On dirait que l’espionnage n’était pas à sens unique. Ils se surveillaient mutuellement afin de préparer au mieux l’examen final.

Ryuuen — Si tu as une idée géniale, fais-le moi savoir, Katsuragi.

Ryuuen voulait attaquer Sakayanagi, mais Katsuragi n’était pas d’accord.

Katsuragi — Il est inutile de faire dans l’agression. Suivre les mouvements de Sakayanagi est la seule chose de viable.

Katsuragi pense donc que simplement observer de loin sans agir est la meilleure solution.

Katsuragi — N’oublie pas que l’affrontement doit se faire dans un examen spécial et non ailleurs.

Ryuuen — Tsss… Ce que tu peux être têtu.

Ryuuen et Katsuragi avaient des visions complètement opposées, mais il écouta tout de même Katsuragi avec un sourire.

Ryuuen — Et si vous restiez un peu avec nous ?

Katsuragi — Arrête.

Ryuuen — Hein ? Ce serait du gâchis de ne pas s’amuser avec elle.

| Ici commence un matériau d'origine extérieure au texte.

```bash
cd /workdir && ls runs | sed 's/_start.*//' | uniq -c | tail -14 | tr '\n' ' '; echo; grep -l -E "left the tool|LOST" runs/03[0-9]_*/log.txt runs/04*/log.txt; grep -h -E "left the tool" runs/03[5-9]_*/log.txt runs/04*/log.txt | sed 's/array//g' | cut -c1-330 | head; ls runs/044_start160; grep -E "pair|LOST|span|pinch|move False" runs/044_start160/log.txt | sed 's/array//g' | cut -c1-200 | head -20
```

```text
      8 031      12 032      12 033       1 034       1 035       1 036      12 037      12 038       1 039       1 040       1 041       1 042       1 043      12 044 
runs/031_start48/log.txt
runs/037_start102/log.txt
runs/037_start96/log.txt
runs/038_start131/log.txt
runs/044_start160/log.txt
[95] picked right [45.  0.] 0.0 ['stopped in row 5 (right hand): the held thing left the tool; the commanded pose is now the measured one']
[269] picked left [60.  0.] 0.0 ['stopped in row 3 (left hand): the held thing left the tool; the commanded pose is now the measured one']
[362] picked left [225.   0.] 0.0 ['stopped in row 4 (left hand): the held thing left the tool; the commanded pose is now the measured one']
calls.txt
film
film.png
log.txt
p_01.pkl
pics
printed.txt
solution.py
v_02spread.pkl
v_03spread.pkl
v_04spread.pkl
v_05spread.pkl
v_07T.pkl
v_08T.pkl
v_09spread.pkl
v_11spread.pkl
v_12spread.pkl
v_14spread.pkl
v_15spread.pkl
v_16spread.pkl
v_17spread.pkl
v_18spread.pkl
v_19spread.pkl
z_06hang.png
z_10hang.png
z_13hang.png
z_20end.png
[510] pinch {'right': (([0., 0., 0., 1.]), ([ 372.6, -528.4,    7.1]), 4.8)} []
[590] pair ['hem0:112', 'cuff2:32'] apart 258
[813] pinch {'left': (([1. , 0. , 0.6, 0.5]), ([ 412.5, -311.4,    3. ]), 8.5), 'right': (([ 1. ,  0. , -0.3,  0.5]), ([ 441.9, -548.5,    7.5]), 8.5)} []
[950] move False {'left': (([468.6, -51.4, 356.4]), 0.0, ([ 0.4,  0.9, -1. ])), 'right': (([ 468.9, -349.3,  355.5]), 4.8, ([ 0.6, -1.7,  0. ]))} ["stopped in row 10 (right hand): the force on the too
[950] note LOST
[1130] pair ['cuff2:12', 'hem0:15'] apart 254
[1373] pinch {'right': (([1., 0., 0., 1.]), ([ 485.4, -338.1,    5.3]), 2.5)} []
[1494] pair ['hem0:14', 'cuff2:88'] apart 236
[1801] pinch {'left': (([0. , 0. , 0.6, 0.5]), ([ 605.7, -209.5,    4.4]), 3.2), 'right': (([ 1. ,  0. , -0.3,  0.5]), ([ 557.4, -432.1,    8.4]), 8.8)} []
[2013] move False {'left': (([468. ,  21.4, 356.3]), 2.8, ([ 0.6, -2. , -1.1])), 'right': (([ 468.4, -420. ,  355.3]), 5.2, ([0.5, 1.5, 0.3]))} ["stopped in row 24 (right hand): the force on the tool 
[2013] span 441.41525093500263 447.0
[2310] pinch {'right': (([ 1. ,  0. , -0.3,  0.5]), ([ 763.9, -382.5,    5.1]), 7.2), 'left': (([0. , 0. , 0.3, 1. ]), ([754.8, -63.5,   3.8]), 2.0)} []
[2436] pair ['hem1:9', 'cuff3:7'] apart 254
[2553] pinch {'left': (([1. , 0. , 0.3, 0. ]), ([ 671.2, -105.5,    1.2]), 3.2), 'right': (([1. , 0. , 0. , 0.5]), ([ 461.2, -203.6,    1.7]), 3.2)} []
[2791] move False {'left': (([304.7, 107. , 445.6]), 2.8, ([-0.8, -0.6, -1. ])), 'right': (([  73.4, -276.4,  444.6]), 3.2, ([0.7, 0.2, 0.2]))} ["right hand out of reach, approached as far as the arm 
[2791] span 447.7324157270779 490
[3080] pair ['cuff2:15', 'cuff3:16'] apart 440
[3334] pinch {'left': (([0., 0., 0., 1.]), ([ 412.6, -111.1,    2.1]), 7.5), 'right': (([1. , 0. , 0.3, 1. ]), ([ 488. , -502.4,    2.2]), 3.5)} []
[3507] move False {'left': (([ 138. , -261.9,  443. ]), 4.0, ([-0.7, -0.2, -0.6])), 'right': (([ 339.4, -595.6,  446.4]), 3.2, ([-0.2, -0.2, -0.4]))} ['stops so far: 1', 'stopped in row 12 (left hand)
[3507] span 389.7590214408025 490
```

Katsuragi — Tu comptes l’agresser ? Que tu connaisses son identité est suffisant.

Katsuragi fit ainsi signe à Yamamura de partir très vite.

Yamamura — Heu… Dans ce cas je m’éclipse…

Voulant quitter cette situation oppressante, elle s’empressa de partir.

Ryuuen — Attends !

Yamamura — Huh !?

Yamamura se pétrifia sur place, comme une proie devant son prédateur.

Ryuuen — Ton échec…on n’en parlera pas.

Yamamura — P…Pourquoi ?

Ryuuen — Disons que tu me fais de la peine. Je n’ose imaginer ce qui t’arriverait si Sakayanagi est au courant.

Yamamura — C’est que…

Ryuuen — Personne ne t’a vue, c’est clair ? On ne dira rien pour ton bien, mais que tu me croies ou pas, je m’en fous complètement.

Pas si indifférent à sa situation, il lui lança une bouée de sauvetage inespérée.

Ryuuen — Si tu ne sais pas tenir ta langue, tu diras à Sakayanagi de venir seule chez moi quand elle le voudra. Enfin, seulement si elle en a le courage bien sûr.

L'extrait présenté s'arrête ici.